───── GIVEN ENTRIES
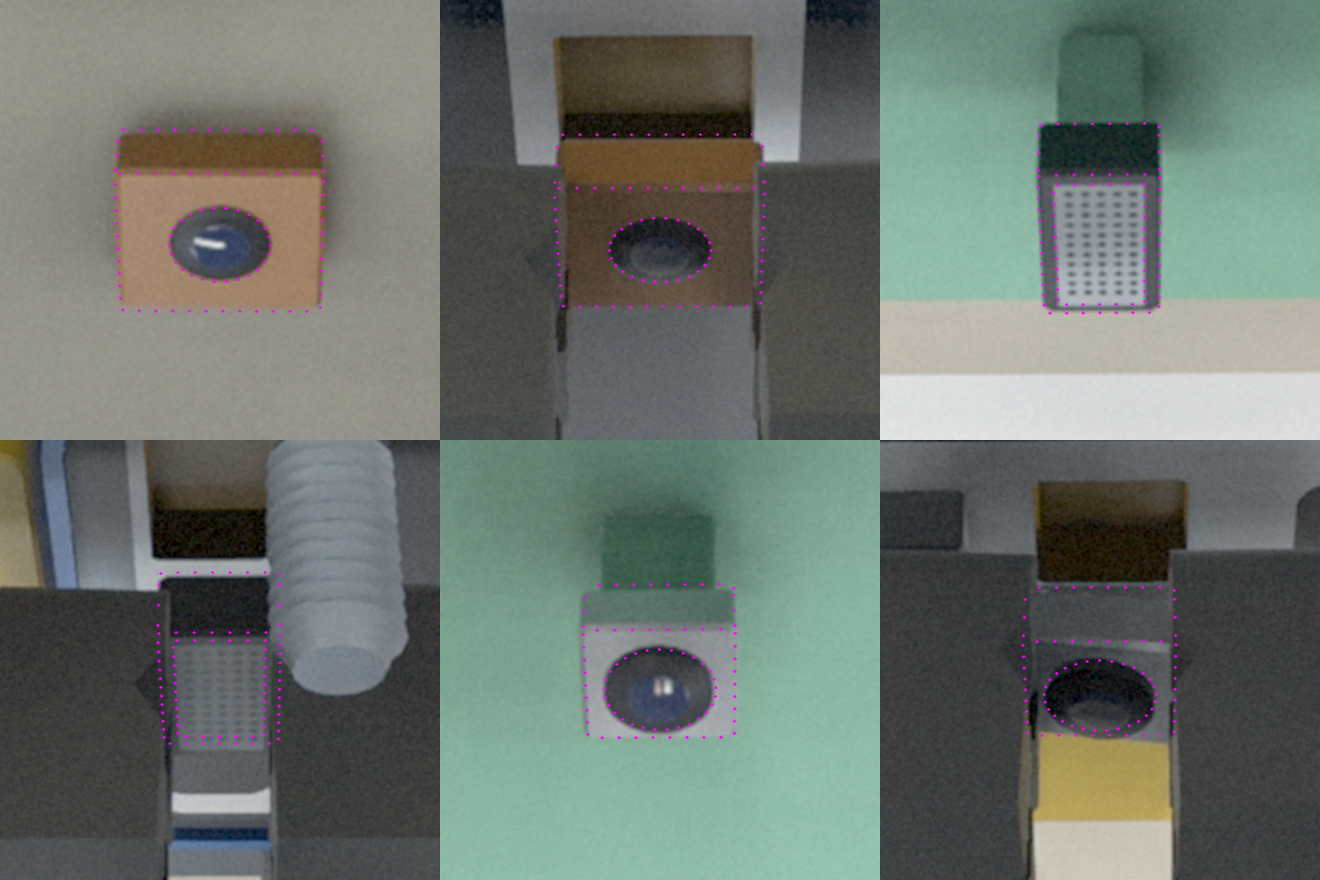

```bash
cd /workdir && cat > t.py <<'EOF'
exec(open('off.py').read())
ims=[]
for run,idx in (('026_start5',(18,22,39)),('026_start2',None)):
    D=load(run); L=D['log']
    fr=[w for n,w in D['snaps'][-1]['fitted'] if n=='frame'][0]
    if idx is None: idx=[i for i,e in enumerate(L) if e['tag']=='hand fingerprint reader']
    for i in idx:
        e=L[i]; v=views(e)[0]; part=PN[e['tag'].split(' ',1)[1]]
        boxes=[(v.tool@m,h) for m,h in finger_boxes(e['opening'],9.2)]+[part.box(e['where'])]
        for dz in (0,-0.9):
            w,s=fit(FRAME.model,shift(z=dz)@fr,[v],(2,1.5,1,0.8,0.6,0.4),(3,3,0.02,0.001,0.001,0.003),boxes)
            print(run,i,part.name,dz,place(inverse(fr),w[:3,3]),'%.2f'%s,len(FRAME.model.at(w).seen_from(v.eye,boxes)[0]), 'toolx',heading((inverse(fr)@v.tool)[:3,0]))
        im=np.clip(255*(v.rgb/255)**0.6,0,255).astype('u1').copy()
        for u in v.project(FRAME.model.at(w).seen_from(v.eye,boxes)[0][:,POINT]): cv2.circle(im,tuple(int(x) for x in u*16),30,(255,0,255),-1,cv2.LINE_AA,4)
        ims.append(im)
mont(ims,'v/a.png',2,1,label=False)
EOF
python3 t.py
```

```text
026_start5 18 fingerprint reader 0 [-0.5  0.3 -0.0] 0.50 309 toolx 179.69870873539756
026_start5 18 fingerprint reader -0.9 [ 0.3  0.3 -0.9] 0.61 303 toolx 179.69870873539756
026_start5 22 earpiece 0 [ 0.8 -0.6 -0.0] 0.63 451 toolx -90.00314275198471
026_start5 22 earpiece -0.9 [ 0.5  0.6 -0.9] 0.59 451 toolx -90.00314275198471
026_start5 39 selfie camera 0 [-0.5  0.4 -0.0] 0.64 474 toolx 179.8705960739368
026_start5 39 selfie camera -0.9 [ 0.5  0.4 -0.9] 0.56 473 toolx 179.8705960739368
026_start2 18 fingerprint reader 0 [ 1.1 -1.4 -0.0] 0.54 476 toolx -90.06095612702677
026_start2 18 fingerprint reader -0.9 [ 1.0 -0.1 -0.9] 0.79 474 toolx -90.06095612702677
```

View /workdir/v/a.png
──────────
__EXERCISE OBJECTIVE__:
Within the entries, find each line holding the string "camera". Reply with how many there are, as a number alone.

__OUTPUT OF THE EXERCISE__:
2